趙大人低著頭,“下官帶著妻兒來給公主賠不是來了!”
“哼!”趙公子還是一臉的不服氣,稚嫩的臉龐滿是憤怒。
趙夫人看兒子這樣,有些慌張,推了兒子一把,訕笑道,“公主不要跟小孩子一般計較,煜兒太小不懂事。煜兒,快向公主賠不是,不然還把你關進柴房裡去。”
柳錦寧伸手製止了趙夫人,面帶微笑的看著小男孩,“你叫什麼名字?”
“趙煜!”趙公子怏怏不服。
“趙煜是吧,你覺得你我不該關你是嗎?”柳錦寧居高臨下的看著趙煜。
趙大人搶著說道,“公主,趙煜他還小,不懂事,公主不用在意他,等會下官再關他一夜就服氣了。”
“本公主在跟趙煜說話,你們不要插嘴!”柳錦寧神色凌然,語氣不善,“趙煜,你是不是覺得所有人都應該聽你的?”
趙煜不說話,只是白眼看著柳錦寧。
“說話!”柳錦寧突然提高了音量,把旁邊的人都嚇了一跳,趙夫人眼神瑟縮,生怕柳錦寧再發火把他們一家再關起來,這兩天她吃不香睡不寧。
“嗚嗚嗚~”趙煜也害怕了,哭泣著看向趙夫人,而趙夫人頭也不敢擡,沒有給他任何迴應。
柳錦寧被哭的心裡煩躁,“閉嘴!回答我的問題!”
趙煜立刻收回了哭泣,看自己的母親不能幫自己,啜囁著說道,“我爹是知府,你們誰也不能違抗我爹的命令!”

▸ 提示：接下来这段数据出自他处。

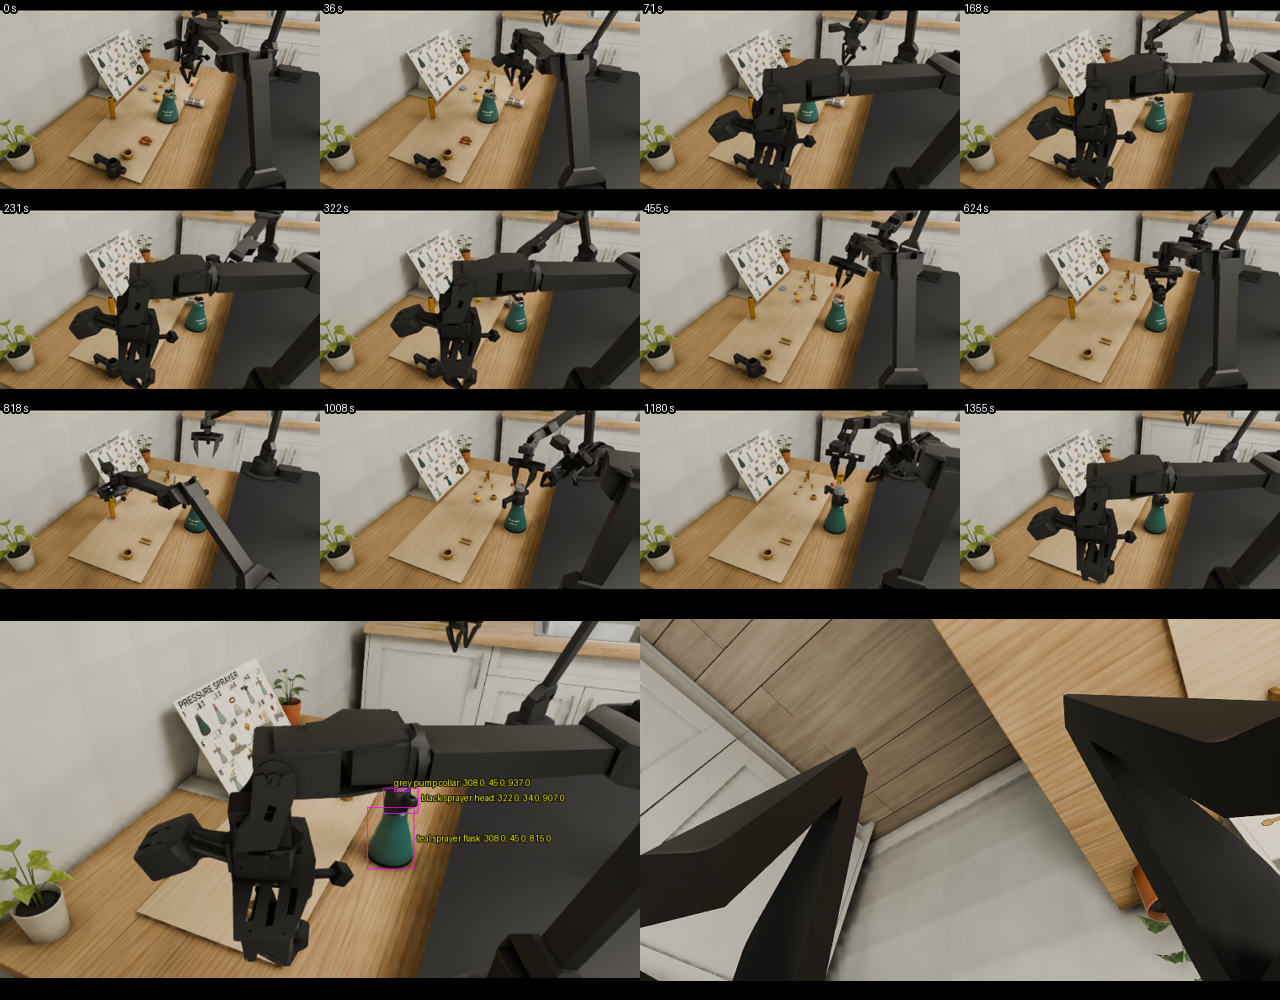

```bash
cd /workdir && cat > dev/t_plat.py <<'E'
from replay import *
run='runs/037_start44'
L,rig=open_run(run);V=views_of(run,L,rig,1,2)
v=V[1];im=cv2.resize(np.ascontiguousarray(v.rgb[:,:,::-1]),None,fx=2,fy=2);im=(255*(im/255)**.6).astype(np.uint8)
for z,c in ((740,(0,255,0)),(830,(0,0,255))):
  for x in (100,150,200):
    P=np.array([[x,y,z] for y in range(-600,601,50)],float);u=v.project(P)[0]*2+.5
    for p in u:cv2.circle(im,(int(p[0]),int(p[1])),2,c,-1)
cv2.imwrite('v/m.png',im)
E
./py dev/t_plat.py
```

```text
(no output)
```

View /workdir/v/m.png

“很好!”柳錦寧神情仍舊冷淡,“那你父親應該聽誰的呢?”
趙煜想了想,“我爹聽我孃的!我爹當初不過是個窮小子,多虧了我娘出錢給他捐了個官才能當上知府,我爹應該聽我孃的!”
“你娘平時就是這麼告訴你的?”柳錦寧不禁皺眉。
趙夫人立刻趴在地上,“我一個婦道人家胡亂說的,小孩子不懂事就記住了!”
柳錦寧眉頭深皺,“趙夫人,你是婦道人家,就該緊守婦道,三從四德你還知道嗎?正因爲小孩子不懂事,才應該好好管教,你胡亂教,小孩就胡亂學,養不教,父之過。趙大人,趙夫人,這個道理你們應該知道吧!”
“知道,知道!”趙大人跟趙夫人不停的點頭。
柳錦寧對著趙夫人正色道,“趙夫人,你當初給趙大人捐的是什麼官?”
趙夫人擡頭,啜囁道,“從九品的筆貼式。”
“那就是了!”柳錦寧開始尊尊教誨,“當初只是一個小小的筆貼式,坐到現在的五品的知府,那是趙大人憑著自己的能力掙來了,你不該處處拿著當初捐官來說事!”
趙夫人連連稱是,“我知道了!”
柳錦寧恢復笑容,“你們都起來吧,以後緊守自己的本分就行了,都回去吧!”
門外忽然來了一個衙役,“公主,外面有人找!”
柳錦寧不禁疑惑,在這邊還有誰會來找她呢?
(本章完)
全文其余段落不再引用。